As I sit down to chat with actor, writer and director Sir Peter Ustinov, someone whispers that he's getting peeved because every interviewer on his current publicity junket -- from Regis and Kathy Lee to the BBC -- keeps asking the same two questions: What was it was like to be knighted? What was it like working with the late Stanley Kubrick on "Spartacus"?

To get on his good side I mention upfront that neither query is on the agenda. "Thank goodness," he replies. But I press my luck when I inquire if there's anything he'd like to discuss that no one's asked him about. "Look, bub, I'm not here to do all the work," he conveys with a stern expression. Then comes a devilish smile.
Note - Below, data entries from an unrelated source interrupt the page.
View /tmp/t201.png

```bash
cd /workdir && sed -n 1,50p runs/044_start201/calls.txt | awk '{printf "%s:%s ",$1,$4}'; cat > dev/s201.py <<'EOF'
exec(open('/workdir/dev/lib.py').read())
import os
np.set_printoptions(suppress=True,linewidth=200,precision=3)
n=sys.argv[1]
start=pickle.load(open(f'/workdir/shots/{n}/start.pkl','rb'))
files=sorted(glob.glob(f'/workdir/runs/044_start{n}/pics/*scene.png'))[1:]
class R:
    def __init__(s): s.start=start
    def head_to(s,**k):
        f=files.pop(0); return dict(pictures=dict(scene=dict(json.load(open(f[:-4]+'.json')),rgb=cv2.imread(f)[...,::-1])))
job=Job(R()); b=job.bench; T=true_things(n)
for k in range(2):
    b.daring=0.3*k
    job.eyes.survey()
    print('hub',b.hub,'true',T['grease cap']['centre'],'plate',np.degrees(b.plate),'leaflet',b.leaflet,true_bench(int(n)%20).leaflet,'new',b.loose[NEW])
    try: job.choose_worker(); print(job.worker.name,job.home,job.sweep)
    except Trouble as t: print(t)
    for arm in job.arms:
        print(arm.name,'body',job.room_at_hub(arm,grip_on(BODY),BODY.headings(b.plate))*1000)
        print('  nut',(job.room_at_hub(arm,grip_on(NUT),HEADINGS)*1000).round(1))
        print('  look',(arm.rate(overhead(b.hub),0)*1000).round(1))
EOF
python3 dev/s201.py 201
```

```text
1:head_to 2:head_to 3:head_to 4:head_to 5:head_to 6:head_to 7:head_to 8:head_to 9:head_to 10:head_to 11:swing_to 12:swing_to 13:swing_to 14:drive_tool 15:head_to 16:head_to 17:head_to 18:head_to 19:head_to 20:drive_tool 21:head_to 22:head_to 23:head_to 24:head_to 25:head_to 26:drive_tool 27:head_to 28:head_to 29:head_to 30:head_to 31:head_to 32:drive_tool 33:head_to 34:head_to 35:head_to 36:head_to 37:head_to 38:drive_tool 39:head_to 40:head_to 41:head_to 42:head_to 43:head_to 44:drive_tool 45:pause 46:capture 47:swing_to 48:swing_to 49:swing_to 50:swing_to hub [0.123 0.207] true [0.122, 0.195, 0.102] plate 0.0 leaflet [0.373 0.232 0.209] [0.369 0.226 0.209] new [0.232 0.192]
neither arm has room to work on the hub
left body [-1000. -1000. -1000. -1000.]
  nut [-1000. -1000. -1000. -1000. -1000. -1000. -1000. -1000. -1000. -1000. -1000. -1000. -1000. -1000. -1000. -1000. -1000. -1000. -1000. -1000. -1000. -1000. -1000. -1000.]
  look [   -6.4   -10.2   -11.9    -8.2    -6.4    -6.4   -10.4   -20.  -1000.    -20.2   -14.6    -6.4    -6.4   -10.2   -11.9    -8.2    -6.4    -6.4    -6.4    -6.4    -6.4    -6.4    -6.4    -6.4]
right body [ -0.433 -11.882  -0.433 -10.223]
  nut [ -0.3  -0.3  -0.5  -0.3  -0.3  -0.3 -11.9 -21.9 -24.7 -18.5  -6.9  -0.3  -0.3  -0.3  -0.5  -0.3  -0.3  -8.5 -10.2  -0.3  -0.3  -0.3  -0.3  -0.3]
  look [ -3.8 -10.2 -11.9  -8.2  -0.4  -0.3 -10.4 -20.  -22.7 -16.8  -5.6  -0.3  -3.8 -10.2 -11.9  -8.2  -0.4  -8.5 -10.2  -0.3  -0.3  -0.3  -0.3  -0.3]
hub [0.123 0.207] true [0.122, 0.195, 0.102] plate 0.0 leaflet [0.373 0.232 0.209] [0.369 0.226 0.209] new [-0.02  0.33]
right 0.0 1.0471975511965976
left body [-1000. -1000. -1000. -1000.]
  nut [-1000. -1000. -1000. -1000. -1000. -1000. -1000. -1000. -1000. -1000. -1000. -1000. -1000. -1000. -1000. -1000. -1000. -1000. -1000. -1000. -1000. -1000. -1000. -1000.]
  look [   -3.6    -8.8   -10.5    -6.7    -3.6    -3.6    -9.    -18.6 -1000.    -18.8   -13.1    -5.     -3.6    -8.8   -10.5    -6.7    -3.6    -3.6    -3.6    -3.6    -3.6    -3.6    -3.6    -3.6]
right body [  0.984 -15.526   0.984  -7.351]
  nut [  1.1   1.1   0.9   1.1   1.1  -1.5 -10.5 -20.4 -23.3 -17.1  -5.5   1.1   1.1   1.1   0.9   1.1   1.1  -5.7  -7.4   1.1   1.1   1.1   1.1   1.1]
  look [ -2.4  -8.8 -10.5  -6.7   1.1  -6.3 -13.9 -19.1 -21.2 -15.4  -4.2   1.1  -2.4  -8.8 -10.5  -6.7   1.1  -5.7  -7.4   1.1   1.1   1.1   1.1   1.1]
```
"The function of silence," he intones with a chuckle, before pursing his lips, easing back in his plush chair and closing his eyes. Interview over.

Pause, two, three, four. Gotcha.

Such mischievous geniality accounts in large measure for the appeal of "On the Trail of Mark Twain with Peter Ustinov," a four-hour documentary that airs on PBS beginning this week. Twain took a round-the-world trip in the late 1890s that he documented in his book "Following the Equator." Sir Peter retraces Twain's steps a century later and compares notes.

On its surface, "On the Trail," a co-production of WNET in New York and Granada Television, is a lighthearted travelogue. Sir Peter bathes at a Maori communal spa, speaks about Mercedes-Benzes with a young Tibetan Buddhist who's revered as the reincarnation of an 800-year-old deity and drops in on the personals department of a Bombay newspaper. Cumulatively, the episodes at once illustrate the lingering effects of colonialism and the tenacity of indigenous cultural conventions -- India's ancient caste system and marriage customs, for instance -- in the face of both imperial domination and modernity.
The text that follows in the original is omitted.